Il est de retour. L’image de l’avion British Airways transportant Boris Johnson ce samedi matin, qui se pose sur le tarmac de l’aéroport de Gatwick, à Londres, est, comme toujours avec lui, sensationnelle. Ce retour précipité de vacances en famille dans les Caraïbes de l’ancien Premier ministre, suivi en direct par des milliers de personnes sur les applications de «flight tracking», est un énième rebondissement dans le soap opera qu’est devenu le parti conservateur. Sac sur le dos, costume noir, chemise blanche mal rentrée dans le pantalon, cheveux toujours aussi blonds et en désordre, «Boris» descend de l’avion, se tourne vers les photographes et les salue de la main.
Boris Johnson avait prévenu, en donnant les clés du 10, Downing Street à Liz Truss début septembre, qu’il n’en resterait pas là. Vexé de s’être fait sortir par ses pairs, il s’était alors comparé au consul romain Cincinnatus que l’on avait supplié, au Ve siècle avant JC, de reprendre les rênes du pouvoir pour éviter une invasion. Mais était-ce le bon moment pour jouer à l’homme providentiel ? Lui qui, toujours député d’Uxbridge, s’est offert des vacances en République dominicaine en pleine session parlementaire, tournant le dos aux problèmes de son pays ? Il n’a même pas participé au vote crucial sur un amendement demandant l’interdiction de la fracturation hydraulique, mercredi dernier.
Pro-Boris et pro-Rishi
Pour survivre jusqu’aux prochaines élections générales, prévues fin 2024, le parti conservateur a besoin d’un leader qui rassemble. Trois candidats émergent : Boris Johnson, Rishi Sunak et Penny Mordaunt, pour l’instant la seule à avoir officialisé sa candidature. Cette dernière attire par sa fraîcheur, mais reste loin derrière ses rivaux. Chaque candidat a jusqu’à lundi après-midi pour obtenir au moins cent parrainages parmi les 357 députés conservateurs. La guerre des clans est déclarée entre les pro-Boris et les pro-Rishi – Rishi Sunak étant l’ex-ministre des Finances de Boris Johnson, arrivé derrière Liz Truss à l’élection cet été. Il se fait discret depuis sa défaite et prépare lui aussi, en coulisses, son retour. Autrefois alliés, les deux hommes se détestent. Rishi Sunak est vu comme «celui qui a planté un couteau dans le dos de Boris» en démissionnant de façon fracassante, en juillet dernier. Or, chez les conservateurs, on n’aime pas les traîtres.

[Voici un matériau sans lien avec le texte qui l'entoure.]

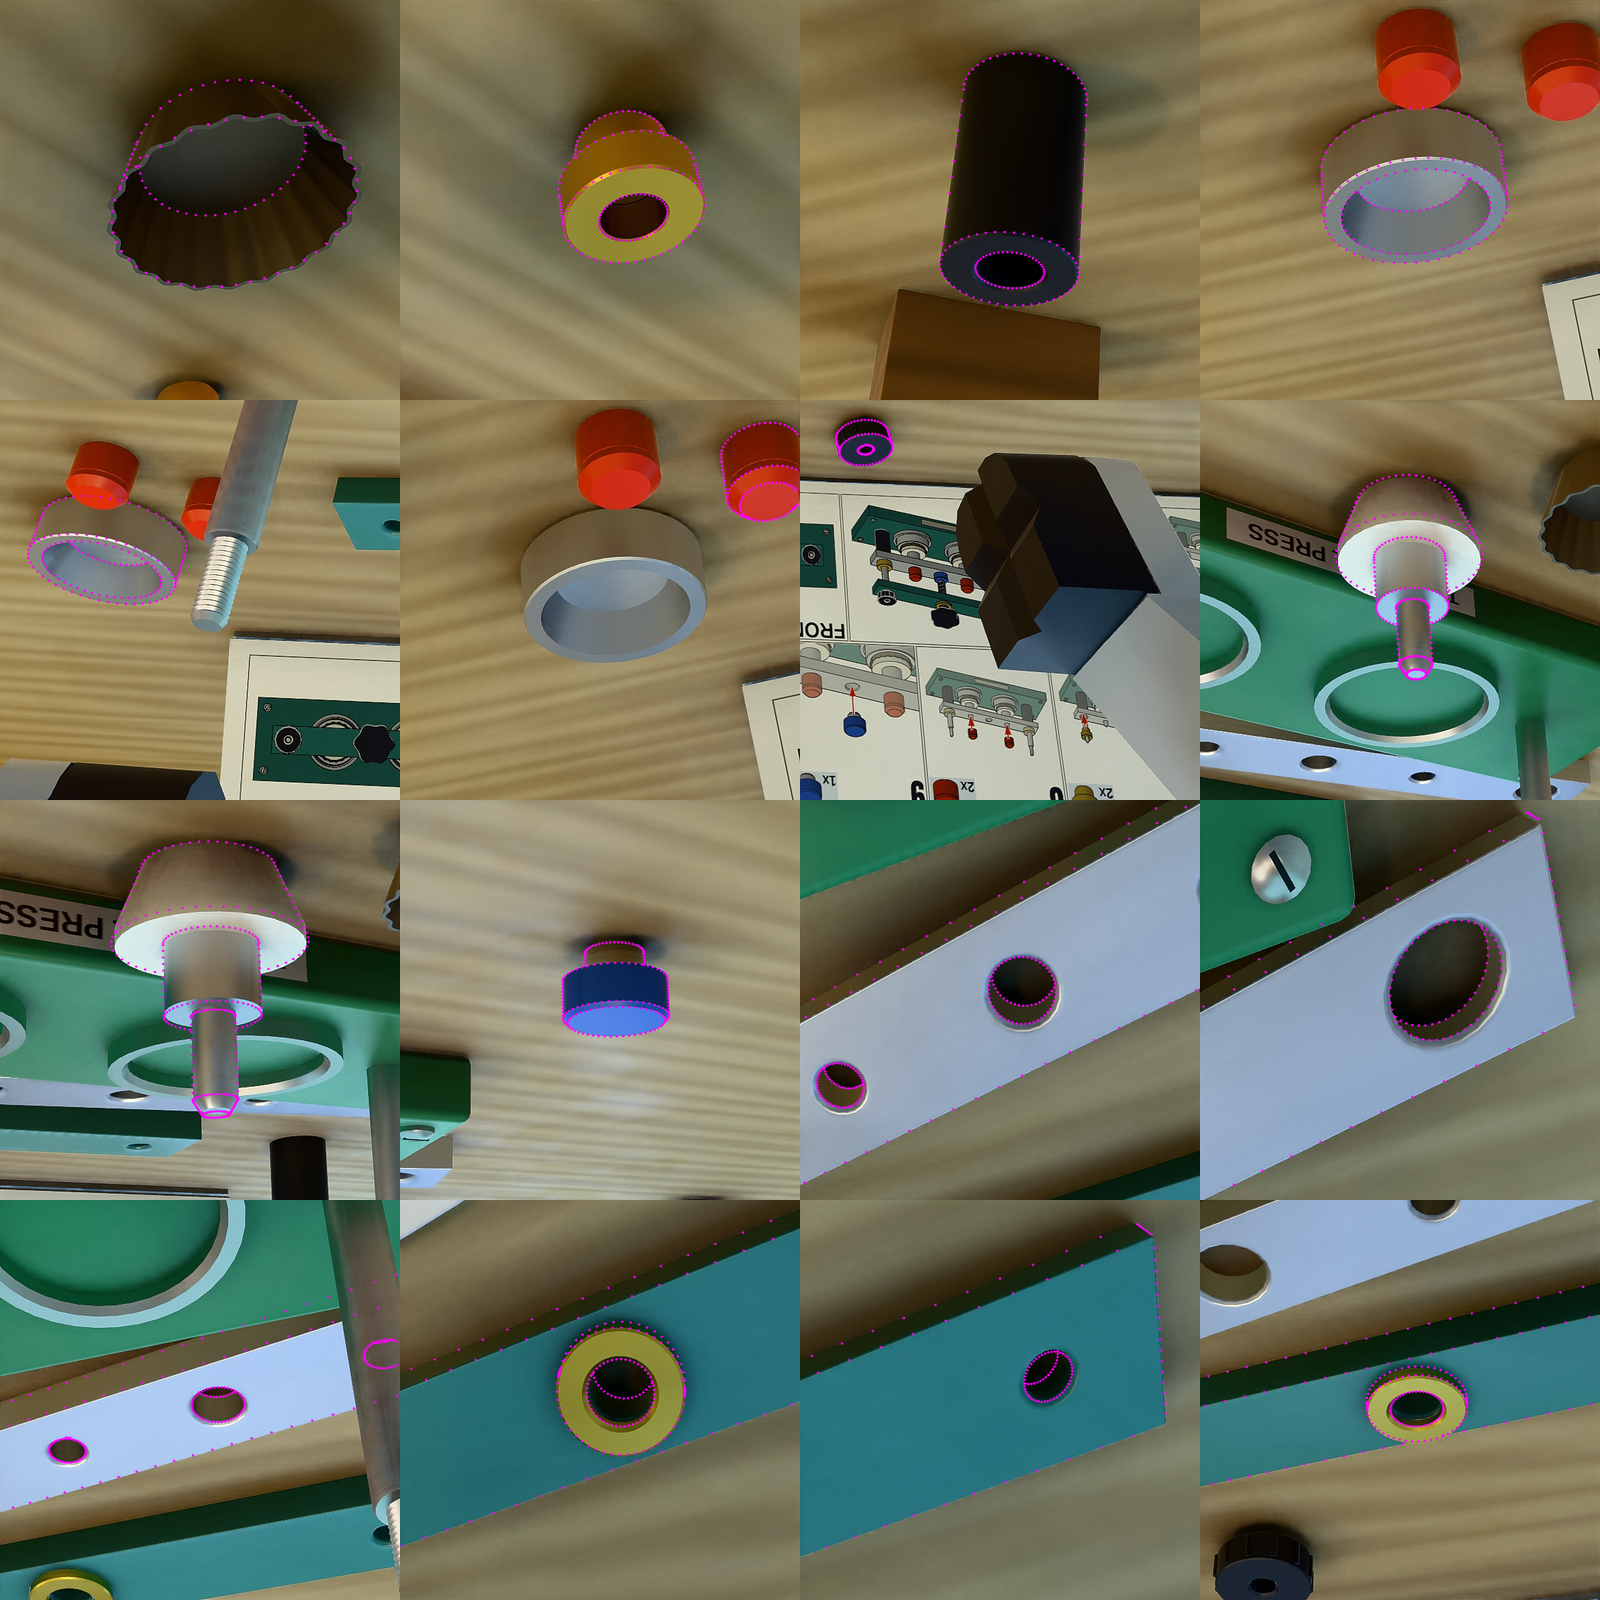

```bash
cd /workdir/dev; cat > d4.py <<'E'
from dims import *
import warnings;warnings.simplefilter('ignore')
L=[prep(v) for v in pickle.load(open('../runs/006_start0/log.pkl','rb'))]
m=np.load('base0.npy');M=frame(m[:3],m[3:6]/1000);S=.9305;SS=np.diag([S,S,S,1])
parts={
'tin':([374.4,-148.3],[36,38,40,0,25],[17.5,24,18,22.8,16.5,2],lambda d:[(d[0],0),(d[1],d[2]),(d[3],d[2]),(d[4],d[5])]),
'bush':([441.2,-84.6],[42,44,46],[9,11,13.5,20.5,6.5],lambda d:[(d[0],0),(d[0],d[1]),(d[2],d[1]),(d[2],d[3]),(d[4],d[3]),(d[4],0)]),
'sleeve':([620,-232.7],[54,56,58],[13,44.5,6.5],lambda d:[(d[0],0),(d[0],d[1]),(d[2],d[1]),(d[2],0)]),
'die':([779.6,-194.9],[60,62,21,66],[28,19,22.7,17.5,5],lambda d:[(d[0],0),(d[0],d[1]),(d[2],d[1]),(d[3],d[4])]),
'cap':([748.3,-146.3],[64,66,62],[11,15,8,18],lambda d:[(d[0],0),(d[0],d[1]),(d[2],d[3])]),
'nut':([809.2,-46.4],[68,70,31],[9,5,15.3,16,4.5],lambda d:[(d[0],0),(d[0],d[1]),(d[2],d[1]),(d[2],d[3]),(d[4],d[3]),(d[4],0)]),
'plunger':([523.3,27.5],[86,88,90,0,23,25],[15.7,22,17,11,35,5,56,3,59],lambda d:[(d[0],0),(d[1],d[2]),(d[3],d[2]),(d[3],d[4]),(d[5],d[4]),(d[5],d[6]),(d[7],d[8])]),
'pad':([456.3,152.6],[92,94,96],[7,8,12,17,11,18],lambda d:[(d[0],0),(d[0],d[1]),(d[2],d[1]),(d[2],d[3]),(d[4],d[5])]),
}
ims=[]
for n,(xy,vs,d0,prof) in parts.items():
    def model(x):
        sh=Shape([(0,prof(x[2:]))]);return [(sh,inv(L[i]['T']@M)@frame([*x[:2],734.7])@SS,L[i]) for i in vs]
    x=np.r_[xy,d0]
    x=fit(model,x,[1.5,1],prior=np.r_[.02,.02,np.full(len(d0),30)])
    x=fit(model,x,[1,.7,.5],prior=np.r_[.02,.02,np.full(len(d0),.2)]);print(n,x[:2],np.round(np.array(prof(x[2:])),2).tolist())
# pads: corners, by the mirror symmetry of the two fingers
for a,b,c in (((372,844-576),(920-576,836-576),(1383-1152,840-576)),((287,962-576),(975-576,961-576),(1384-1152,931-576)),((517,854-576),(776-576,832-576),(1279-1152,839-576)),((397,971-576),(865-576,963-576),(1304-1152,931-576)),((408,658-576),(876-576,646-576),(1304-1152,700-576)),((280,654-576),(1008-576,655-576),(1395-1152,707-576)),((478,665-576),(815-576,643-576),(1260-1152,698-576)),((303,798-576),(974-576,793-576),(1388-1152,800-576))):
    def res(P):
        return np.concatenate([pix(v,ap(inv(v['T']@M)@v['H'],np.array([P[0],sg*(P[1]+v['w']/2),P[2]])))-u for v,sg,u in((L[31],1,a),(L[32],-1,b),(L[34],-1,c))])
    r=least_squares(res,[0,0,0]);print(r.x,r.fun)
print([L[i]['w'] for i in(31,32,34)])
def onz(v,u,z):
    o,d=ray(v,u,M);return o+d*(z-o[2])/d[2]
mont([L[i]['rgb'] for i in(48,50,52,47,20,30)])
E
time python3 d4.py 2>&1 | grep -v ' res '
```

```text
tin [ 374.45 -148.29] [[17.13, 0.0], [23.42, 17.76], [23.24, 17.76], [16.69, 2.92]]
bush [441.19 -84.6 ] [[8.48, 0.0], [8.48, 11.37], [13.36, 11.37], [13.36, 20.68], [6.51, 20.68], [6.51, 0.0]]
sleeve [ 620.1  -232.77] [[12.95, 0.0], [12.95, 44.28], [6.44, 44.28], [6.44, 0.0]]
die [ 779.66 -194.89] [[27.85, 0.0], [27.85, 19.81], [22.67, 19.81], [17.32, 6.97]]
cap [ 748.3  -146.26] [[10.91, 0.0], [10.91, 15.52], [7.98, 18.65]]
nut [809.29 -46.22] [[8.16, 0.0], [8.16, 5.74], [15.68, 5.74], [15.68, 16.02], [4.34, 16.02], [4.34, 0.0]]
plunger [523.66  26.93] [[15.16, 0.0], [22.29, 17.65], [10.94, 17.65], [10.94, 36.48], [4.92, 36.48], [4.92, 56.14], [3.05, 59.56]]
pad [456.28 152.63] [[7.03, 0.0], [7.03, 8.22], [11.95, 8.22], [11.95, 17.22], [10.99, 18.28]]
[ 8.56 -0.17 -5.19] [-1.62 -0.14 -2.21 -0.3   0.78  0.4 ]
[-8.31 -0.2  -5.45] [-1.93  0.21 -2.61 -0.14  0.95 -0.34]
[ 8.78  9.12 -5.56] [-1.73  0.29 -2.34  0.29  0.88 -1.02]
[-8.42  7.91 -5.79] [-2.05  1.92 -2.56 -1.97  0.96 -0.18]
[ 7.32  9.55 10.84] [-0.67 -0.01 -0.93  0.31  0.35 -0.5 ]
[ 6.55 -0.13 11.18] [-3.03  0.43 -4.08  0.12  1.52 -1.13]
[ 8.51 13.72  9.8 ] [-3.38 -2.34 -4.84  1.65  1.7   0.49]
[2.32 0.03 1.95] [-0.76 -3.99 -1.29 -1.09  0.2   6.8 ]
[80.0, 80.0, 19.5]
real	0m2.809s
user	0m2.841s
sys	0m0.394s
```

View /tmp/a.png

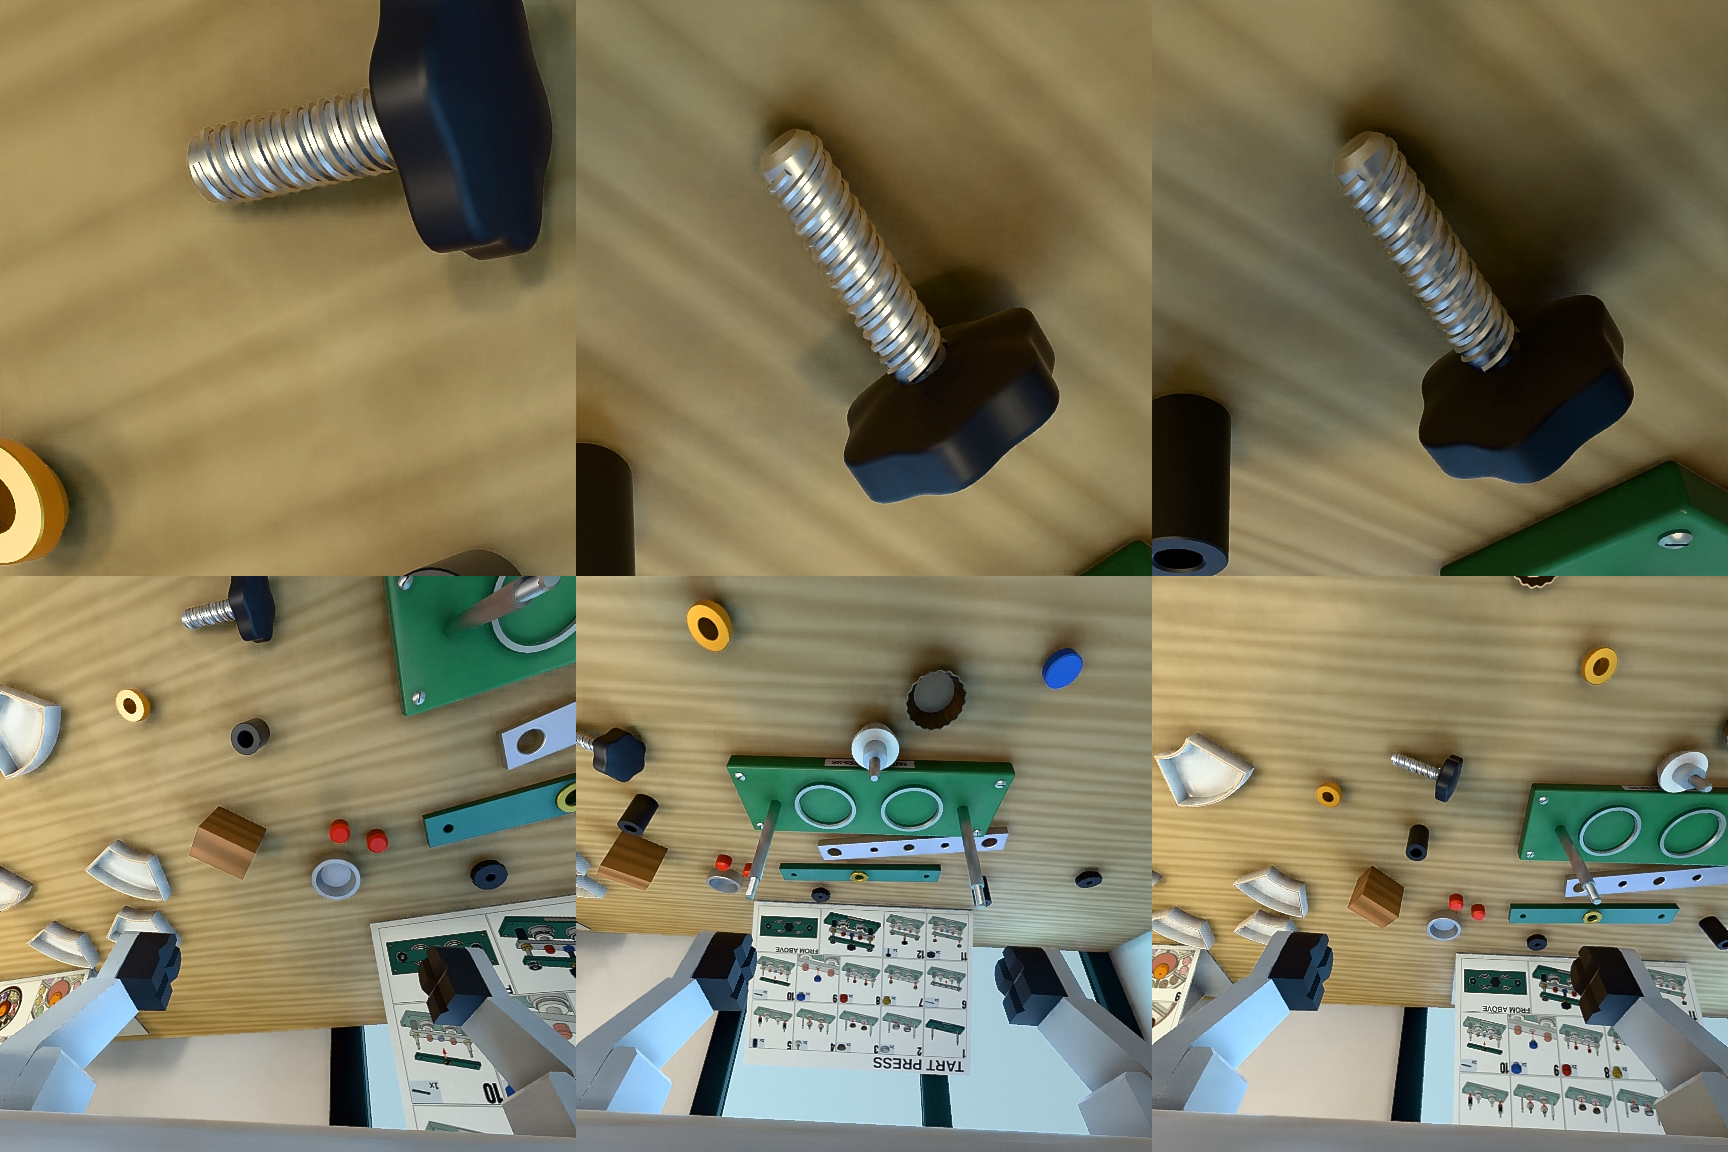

Rishi Sunak est pourtant le premier à avoir obtenu plus de cent parrainages, samedi 22 octobre. «Nous ne pouvons pas revenir en arrière», assure Dominic Raab, ex-ministre des Affaires étrangères sous Johnson. Il rappelle que son ex-boss fait toujours l’objet d’une enquête de la part du Comité des privilèges dans le cadre des scandales du «Partygate», pour savoir si Boris Johnson a induit le Parlement en erreur. «Nous avons besoin d’un Premier ministre qui se concentre sur les problèmes de ce pays», poursuit Dominic Raab. Rishi Sunak, par ailleurs, est très apprécié des cercles financiers. Lui qui, tout l’été, avait raillé Liz Truss sur son programme économique basé sur la croissance et la baisse des impôts. L’histoire lui aura donné raison. Il était apparu comme le candidat responsable, en faveur de la réduction de la dette du pays, mais mal-aimé par la base des électeurs conservateurs, qui avaient préféré les airs de Thatcher que se donnait Liz Truss. Mais face à Boris, aura-t-il ses chances ?
Verdict des urnes
Si les deux candidats parviennent à réunir cent parrainages chacun (le clan Boris a affirmé qu’il en avait remporté 100, ce que contestent ses rivaux), ils devront se soumettre au verdict des membres du parti et apprendre à vivre ensemble. Les militants tories, environ 150 000, auront jusqu’au vendredi 28 octobre pour les départager. Or, Boris Johnson, malgré toutes ses «casseroles», est toujours très populaire dans sa base. Il reste considéré comme celui qui a remporté une majorité exceptionnelle lors des élections générales de 2019 et qui a réalisé le Brexit grâce à son pouvoir de séduction.
Clin d’œil du calendrier, c’est le jour du retour de Boris que des milliers de manifestants pro-UE ont marché dans les rues de Londres ce samedi après-midi : le premier défilé depuis que la sortie de l’Union européenne est devenue réalité. Une pression de plus pour les conservateurs. Leur hantise : des élections anticipées qu’ils perdraient à plate couture face aux travaillistes. Alors pour certains parlementaires, la solution serait que «Cincinnatus», alias Boris, en cas de victoire, inclue «Brutus», alias Rishi, dans le gouvernement. Dans tous les cas, BoJo is back.